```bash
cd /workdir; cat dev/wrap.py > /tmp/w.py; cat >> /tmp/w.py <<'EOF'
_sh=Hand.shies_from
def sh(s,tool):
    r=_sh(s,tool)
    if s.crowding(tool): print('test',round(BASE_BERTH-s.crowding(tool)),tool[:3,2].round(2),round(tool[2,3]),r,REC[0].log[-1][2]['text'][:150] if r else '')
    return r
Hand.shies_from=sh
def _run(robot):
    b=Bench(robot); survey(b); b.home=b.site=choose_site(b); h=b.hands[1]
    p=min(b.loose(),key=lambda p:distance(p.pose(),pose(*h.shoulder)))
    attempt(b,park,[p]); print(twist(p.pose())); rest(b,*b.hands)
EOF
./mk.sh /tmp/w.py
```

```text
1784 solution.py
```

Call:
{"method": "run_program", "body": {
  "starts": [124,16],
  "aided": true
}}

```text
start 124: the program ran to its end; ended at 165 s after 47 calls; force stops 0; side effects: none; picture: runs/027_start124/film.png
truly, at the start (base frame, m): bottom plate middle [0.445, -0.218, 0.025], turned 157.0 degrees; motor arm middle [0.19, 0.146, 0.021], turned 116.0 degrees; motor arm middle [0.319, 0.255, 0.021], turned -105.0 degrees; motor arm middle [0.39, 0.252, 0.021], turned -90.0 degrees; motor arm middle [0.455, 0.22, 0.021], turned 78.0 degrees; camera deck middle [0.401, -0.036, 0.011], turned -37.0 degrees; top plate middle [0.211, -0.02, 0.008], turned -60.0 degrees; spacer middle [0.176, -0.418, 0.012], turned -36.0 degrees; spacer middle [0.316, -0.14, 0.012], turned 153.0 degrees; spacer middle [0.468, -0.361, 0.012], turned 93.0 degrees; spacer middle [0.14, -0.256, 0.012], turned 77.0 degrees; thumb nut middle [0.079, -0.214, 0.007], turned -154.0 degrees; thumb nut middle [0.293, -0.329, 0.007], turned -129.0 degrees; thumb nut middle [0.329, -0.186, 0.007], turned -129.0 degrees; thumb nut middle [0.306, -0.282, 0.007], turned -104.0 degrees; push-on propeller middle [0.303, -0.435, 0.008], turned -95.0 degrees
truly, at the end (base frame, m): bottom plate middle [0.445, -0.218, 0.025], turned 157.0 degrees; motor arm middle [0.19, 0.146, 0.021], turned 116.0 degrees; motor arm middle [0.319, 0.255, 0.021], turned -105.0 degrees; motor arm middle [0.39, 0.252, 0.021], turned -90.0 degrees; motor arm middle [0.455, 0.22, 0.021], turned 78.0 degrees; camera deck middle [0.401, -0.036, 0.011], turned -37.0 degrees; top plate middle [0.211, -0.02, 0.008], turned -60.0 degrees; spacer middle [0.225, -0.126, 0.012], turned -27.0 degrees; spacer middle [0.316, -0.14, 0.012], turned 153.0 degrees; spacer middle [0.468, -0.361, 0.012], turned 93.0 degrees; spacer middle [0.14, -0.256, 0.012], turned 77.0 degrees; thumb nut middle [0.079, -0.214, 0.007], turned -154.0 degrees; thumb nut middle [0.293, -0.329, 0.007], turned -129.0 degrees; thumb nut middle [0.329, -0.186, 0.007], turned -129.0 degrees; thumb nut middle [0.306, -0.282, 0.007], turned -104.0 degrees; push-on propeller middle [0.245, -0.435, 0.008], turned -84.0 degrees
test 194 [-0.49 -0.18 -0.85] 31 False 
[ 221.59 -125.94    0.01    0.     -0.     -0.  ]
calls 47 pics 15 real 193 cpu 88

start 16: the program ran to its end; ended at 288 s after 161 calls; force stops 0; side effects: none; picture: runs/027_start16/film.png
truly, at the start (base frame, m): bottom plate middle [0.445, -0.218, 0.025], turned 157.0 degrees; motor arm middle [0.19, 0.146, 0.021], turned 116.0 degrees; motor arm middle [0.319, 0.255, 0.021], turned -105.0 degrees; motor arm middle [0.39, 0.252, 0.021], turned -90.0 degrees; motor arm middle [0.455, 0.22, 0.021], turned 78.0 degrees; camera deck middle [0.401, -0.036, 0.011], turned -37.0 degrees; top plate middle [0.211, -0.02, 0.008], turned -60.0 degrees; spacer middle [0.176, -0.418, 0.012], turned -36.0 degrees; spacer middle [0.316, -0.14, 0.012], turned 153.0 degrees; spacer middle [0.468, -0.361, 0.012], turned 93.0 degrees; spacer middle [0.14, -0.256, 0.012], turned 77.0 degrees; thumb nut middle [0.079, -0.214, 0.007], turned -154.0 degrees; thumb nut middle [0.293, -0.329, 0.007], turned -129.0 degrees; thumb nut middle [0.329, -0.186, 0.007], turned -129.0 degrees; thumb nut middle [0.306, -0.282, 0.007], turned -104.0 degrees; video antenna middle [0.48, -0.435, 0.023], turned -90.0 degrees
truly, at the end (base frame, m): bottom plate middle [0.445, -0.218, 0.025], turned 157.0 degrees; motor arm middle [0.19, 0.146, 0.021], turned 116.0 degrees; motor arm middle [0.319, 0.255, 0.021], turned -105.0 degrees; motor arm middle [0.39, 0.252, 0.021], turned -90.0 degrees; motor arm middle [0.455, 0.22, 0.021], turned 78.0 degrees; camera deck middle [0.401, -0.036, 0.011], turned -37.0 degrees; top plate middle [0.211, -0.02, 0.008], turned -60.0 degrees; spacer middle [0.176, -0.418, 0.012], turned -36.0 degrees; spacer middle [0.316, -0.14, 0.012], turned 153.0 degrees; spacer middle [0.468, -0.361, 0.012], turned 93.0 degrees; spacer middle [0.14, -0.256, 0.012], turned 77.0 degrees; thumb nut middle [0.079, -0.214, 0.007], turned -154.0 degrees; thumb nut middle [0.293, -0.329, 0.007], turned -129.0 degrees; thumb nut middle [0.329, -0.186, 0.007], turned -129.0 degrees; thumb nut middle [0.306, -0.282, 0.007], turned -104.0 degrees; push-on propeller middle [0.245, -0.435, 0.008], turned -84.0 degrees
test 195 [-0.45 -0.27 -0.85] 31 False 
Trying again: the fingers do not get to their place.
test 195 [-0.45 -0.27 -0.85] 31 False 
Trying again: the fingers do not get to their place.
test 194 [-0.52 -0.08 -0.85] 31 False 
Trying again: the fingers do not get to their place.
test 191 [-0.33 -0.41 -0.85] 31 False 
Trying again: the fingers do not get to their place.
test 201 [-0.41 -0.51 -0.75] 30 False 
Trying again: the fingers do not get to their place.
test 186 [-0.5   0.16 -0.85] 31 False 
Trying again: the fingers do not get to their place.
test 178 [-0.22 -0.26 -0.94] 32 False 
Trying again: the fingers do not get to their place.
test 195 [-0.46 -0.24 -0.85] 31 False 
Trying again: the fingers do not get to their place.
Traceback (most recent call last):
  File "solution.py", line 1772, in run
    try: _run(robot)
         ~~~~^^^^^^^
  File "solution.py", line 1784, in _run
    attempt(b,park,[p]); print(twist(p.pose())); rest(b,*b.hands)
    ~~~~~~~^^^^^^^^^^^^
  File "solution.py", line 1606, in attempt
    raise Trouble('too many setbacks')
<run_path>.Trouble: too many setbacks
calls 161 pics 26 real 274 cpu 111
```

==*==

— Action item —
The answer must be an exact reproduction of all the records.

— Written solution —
```bash
cd /workdir; cat dev/wrap.py > /tmp/w.py; cat >> /tmp/w.py <<'EOF'
_sh=Hand.shies_from
def sh(s,tool):
    r=_sh(s,tool)
    if s.crowding(tool): print('test',round(BASE_BERTH-s.crowding(tool)),tool[:3,2].round(2),round(tool[2,3]),r,REC[0].log[-1][2]['text'][:150] if r else '')
    return r
Hand.shies_from=sh
def _run(robot):
    b=Bench(robot); survey(b); b.home=b.site=choose_site(b); h=b.hands[1]
    p=min(b.loose(),key=lambda p:distance(p.pose(),pose(*h.shoulder)))
    attempt(b,park,[p]); print(twist(p.pose())); rest(b,*b.hands)
EOF
./mk.sh /tmp/w.py
```

```text
1784 solution.py
```

Call:
{"method": "run_program", "body": {
  "starts": [124,16],
  "aided": true
}}

```text
start 124: the program ran to its end; ended at 165 s after 47 calls; force stops 0; side effects: none; picture: runs/027_start124/film.png
truly, at the start (base frame, m): bottom plate middle [0.445, -0.218, 0.025], turned 157.0 degrees; motor arm middle [0.19, 0.146, 0.021], turned 116.0 degrees; motor arm middle [0.319, 0.255, 0.021], turned -105.0 degrees; motor arm middle [0.39, 0.252, 0.021], turned -90.0 degrees; motor arm middle [0.455, 0.22, 0.021], turned 78.0 degrees; camera deck middle [0.401, -0.036, 0.011], turned -37.0 degrees; top plate middle [0.211, -0.02, 0.008], turned -60.0 degrees; spacer middle [0.176, -0.418, 0.012], turned -36.0 degrees; spacer middle [0.316, -0.14, 0.012], turned 153.0 degrees; spacer middle [0.468, -0.361, 0.012], turned 93.0 degrees; spacer middle [0.14, -0.256, 0.012], turned 77.0 degrees; thumb nut middle [0.079, -0.214, 0.007], turned -154.0 degrees; thumb nut middle [0.293, -0.329, 0.007], turned -129.0 degrees; thumb nut middle [0.329, -0.186, 0.007], turned -129.0 degrees; thumb nut middle [0.306, -0.282, 0.007], turned -104.0 degrees; push-on propeller middle [0.303, -0.435, 0.008], turned -95.0 degrees
truly, at the end (base frame, m): bottom plate middle [0.445, -0.218, 0.025], turned 157.0 degrees; motor arm middle [0.19, 0.146, 0.021], turned 116.0 degrees; motor arm middle [0.319, 0.255, 0.021], turned -105.0 degrees; motor arm middle [0.39, 0.252, 0.021], turned -90.0 degrees; motor arm middle [0.455, 0.22, 0.021], turned 78.0 degrees; camera deck middle [0.401, -0.036, 0.011], turned -37.0 degrees; top plate middle [0.211, -0.02, 0.008], turned -60.0 degrees; spacer middle [0.225, -0.126, 0.012], turned -27.0 degrees; spacer middle [0.316, -0.14, 0.012], turned 153.0 degrees; spacer middle [0.468, -0.361, 0.012], turned 93.0 degrees; spacer middle [0.14, -0.256, 0.012], turned 77.0 degrees; thumb nut middle [0.079, -0.214, 0.007], turned -154.0 degrees; thumb nut middle [0.293, -0.329, 0.007], turned -129.0 degrees; thumb nut middle [0.329, -0.186, 0.007], turned -129.0 degrees; thumb nut middle [0.306, -0.282, 0.007], turned -104.0 degrees; push-on propeller middle [0.245, -0.435, 0.008], turned -84.0 degrees
test 194 [-0.49 -0.18 -0.85] 31 False 
[ 221.59 -125.94    0.01    0.     -0.     -0.  ]
calls 47 pics 15 real 193 cpu 88

start 16: the program ran to its end; ended at 288 s after 161 calls; force stops 0; side effects: none; picture: runs/027_start16/film.png
truly, at the start (base frame, m): bottom plate middle [0.445, -0.218, 0.025], turned 157.0 degrees; motor arm middle [0.19, 0.146, 0.021], turned 116.0 degrees; motor arm middle [0.319, 0.255, 0.021], turned -105.0 degrees; motor arm middle [0.39, 0.252, 0.021], turned -90.0 degrees; motor arm middle [0.455, 0.22, 0.021], turned 78.0 degrees; camera deck middle [0.401, -0.036, 0.011], turned -37.0 degrees; top plate middle [0.211, -0.02, 0.008], turned -60.0 degrees; spacer middle [0.176, -0.418, 0.012], turned -36.0 degrees; spacer middle [0.316, -0.14, 0.012], turned 153.0 degrees; spacer middle [0.468, -0.361, 0.012], turned 93.0 degrees; spacer middle [0.14, -0.256, 0.012], turned 77.0 degrees; thumb nut middle [0.079, -0.214, 0.007], turned -154.0 degrees; thumb nut middle [0.293, -0.329, 0.007], turned -129.0 degrees; thumb nut middle [0.329, -0.186, 0.007], turned -129.0 degrees; thumb nut middle [0.306, -0.282, 0.007], turned -104.0 degrees; video antenna middle [0.48, -0.435, 0.023], turned -90.0 degrees
truly, at the end (base frame, m): bottom plate middle [0.445, -0.218, 0.025], turned 157.0 degrees; motor arm middle [0.19, 0.146, 0.021], turned 116.0 degrees; motor arm middle [0.319, 0.255, 0.021], turned -105.0 degrees; motor arm middle [0.39, 0.252, 0.021], turned -90.0 degrees; motor arm middle [0.455, 0.22, 0.021], turned 78.0 degrees; camera deck middle [0.401, -0.036, 0.011], turned -37.0 degrees; top plate middle [0.211, -0.02, 0.008], turned -60.0 degrees; spacer middle [0.176, -0.418, 0.012], turned -36.0 degrees; spacer middle [0.316, -0.14, 0.012], turned 153.0 degrees; spacer middle [0.468, -0.361, 0.012], turned 93.0 degrees; spacer middle [0.14, -0.256, 0.012], turned 77.0 degrees; thumb nut middle [0.079, -0.214, 0.007], turned -154.0 degrees; thumb nut middle [0.293, -0.329, 0.007], turned -129.0 degrees; thumb nut middle [0.329, -0.186, 0.007], turned -129.0 degrees; thumb nut middle [0.306, -0.282, 0.007], turned -104.0 degrees; push-on propeller middle [0.245, -0.435, 0.008], turned -84.0 degrees
test 195 [-0.45 -0.27 -0.85] 31 False 
Trying again: the fingers do not get to their place.
test 195 [-0.45 -0.27 -0.85] 31 False 
Trying again: the fingers do not get to their place.
test 194 [-0.52 -0.08 -0.85] 31 False 
Trying again: the fingers do not get to their place.
test 191 [-0.33 -0.41 -0.85] 31 False 
Trying again: the fingers do not get to their place.
test 201 [-0.41 -0.51 -0.75] 30 False 
Trying again: the fingers do not get to their place.
test 186 [-0.5   0.16 -0.85] 31 False 
Trying again: the fingers do not get to their place.
test 178 [-0.22 -0.26 -0.94] 32 False 
Trying again: the fingers do not get to their place.
test 195 [-0.46 -0.24 -0.85] 31 False 
Trying again: the fingers do not get to their place.
Traceback (most recent call last):
  File "solution.py", line 1772, in run
    try: _run(robot)
         ~~~~^^^^^^^
  File "solution.py", line 1784, in _run
    attempt(b,park,[p]); print(twist(p.pose())); rest(b,*b.hands)
    ~~~~~~~^^^^^^^^^^^^
  File "solution.py", line 1606, in attempt
    raise Trouble('too many setbacks')
<run_path>.Trouble: too many setbacks
calls 161 pics 26 real 274 cpu 111
```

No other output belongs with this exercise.